Climbing Out of Academic Trouble
When Charlie Kelly, then 15, called a meeting at his high school, he figured maybe 20 people would show up to hear his idea for a new community outreach program designed to help underprivileged middle schoolers through rock climbing.
When Charlie Kelly, then 15, called a meeting at his high school, he figured maybe 20 people would show up to hear his idea for a new community outreach program designed to help underprivileged middle schoolers through rock climbing.
Nearly 300 students appeared, many clamoring to look good on paper for their college applications. Some came just to heckle, asking, as he tried to outline his plan, if he’d filed for 501(c)3 status. Would the program be tax exempt?
A month later Such Great Heights introduced its first eight middle schoolers, drawn from the area around New Haven, Connecticut, to rock climbing. Since then it has done the same for nearly 50 youth.
“They’re all struggling with the same things,” Kelly, now 17, said of the participants. “What we do is surround them with motivated, enthusiastic mentors who really do care about them. That lives with them for a long time.”

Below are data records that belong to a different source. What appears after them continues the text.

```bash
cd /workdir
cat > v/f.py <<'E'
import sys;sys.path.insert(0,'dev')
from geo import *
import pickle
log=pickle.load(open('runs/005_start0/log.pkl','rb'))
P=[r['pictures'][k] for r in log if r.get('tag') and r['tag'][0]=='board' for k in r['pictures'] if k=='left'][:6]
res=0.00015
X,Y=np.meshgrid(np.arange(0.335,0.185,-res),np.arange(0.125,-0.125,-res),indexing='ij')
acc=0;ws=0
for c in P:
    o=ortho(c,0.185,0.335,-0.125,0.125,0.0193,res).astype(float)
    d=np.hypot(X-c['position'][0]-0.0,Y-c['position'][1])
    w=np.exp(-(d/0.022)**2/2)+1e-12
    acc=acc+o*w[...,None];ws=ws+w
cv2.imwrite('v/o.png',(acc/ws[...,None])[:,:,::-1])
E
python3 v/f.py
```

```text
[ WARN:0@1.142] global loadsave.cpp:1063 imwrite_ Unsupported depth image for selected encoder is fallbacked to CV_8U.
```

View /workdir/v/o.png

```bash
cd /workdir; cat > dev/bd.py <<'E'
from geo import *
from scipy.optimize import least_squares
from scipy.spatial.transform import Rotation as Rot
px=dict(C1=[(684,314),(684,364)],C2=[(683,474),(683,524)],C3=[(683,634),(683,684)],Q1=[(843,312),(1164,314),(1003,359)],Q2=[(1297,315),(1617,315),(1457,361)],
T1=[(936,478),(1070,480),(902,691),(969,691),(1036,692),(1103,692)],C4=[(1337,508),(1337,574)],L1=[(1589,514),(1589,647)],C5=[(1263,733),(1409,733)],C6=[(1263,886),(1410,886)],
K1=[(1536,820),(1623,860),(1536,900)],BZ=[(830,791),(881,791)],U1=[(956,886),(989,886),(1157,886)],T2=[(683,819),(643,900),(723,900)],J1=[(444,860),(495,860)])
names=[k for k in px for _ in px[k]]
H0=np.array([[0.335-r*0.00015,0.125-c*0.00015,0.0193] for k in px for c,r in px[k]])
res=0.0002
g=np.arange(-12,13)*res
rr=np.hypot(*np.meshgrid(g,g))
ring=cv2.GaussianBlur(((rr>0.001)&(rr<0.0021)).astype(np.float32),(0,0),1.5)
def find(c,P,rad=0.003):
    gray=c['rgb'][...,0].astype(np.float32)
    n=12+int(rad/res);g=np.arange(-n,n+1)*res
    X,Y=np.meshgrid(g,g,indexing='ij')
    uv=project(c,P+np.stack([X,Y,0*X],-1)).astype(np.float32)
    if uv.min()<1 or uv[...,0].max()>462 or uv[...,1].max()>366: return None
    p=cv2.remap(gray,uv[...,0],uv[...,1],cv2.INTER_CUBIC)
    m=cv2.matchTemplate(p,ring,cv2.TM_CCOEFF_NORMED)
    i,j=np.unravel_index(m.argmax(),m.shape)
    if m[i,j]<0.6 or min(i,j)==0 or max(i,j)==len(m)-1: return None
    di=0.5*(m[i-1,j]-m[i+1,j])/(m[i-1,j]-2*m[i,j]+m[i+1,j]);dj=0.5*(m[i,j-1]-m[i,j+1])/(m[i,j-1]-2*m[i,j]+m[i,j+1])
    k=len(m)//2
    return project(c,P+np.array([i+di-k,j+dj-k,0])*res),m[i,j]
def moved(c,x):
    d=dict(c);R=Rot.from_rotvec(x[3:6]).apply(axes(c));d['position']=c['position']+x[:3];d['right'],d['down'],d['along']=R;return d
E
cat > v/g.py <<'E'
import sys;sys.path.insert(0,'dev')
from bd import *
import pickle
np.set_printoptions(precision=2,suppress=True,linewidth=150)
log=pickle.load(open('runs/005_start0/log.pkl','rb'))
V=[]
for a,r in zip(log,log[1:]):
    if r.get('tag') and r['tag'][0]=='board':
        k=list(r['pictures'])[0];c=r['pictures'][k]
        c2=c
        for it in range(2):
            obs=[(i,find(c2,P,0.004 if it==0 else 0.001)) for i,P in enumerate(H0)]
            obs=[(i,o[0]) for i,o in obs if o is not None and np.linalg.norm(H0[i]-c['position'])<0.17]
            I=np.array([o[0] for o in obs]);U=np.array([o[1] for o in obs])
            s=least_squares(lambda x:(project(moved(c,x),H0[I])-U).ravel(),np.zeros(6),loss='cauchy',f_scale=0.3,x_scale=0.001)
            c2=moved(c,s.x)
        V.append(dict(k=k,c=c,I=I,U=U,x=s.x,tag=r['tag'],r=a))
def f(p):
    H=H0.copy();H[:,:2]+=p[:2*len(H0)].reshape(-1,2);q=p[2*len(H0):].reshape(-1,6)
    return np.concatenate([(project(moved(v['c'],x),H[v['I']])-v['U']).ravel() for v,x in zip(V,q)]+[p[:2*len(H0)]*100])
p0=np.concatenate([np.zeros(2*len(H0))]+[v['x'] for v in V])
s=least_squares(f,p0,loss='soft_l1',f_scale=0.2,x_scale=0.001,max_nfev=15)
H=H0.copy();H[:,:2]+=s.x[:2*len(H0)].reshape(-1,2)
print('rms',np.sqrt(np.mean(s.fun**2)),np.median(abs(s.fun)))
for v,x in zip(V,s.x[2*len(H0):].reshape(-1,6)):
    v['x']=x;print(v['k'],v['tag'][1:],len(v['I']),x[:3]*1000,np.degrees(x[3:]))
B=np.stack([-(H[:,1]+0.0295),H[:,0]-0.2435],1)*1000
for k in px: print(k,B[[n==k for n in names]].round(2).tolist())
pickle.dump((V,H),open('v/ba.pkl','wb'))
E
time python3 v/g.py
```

In the past Kelly competed on the youth circuit, placing 11th at Continentals, but one day he realized he didn’t like the competition scene. Kelly said Such Great Heights was a natural progression that brought together his passion for service and climbing.
The program developed quickly. For an eight-week period at each middle school, a group of academically troubled kids gets together with graduate students to discuss their problems, in school or at home. The culminating experience for each group is a trip to the Connecticut Rock Gym.
For some, it is a watershed experience. A boy at an alternative school for poorly performing students wrote such a compelling essay about his climbing experience that he gained acceptance to a central magnet school.
This fall the program is to be used as a model and implemented at a few surrounding high schools. Kelly also plans to take it wherever he attends college a year from now.
Still, first things first. Deciding he had better answer the doubters at that first meeting, Kelly filled out the paperwork to designate Such Great Heights a tax exempt 501(c)3,and signed, sealed and delivered it.